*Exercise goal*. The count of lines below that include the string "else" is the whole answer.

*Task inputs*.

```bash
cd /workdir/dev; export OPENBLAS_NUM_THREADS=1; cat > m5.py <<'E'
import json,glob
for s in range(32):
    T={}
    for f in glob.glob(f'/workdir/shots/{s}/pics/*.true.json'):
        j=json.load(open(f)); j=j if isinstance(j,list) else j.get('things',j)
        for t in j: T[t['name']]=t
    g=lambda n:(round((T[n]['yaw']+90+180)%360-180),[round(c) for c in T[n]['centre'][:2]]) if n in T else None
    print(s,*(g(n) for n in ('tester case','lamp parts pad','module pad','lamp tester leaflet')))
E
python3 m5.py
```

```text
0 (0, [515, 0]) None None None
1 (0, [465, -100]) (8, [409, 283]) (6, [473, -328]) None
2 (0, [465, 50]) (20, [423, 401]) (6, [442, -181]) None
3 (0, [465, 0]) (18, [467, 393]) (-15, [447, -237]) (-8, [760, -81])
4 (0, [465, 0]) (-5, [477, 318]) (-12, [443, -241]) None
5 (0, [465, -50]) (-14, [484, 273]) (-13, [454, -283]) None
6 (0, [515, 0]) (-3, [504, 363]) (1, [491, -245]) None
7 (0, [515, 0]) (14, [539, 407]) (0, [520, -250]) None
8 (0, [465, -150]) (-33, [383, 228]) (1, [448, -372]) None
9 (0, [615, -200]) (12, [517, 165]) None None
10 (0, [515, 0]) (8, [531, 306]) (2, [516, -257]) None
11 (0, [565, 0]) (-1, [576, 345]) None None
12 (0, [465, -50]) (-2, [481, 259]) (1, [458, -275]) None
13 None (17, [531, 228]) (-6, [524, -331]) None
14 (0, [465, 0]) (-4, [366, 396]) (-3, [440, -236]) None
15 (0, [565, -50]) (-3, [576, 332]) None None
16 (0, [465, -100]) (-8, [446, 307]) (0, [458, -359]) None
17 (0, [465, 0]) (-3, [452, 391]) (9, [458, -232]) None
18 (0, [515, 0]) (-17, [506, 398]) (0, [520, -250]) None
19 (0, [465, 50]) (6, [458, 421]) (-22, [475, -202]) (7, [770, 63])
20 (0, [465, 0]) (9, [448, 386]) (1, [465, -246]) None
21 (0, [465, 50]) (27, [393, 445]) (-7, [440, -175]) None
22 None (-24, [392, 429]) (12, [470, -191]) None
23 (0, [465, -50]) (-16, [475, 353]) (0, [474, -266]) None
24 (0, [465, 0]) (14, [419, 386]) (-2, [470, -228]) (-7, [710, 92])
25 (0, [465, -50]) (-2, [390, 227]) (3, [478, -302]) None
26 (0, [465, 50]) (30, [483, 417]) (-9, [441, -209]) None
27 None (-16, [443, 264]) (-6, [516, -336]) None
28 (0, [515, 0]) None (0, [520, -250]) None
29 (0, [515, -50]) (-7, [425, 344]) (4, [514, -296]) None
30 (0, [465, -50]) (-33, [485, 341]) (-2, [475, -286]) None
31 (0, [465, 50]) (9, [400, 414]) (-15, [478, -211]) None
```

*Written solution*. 2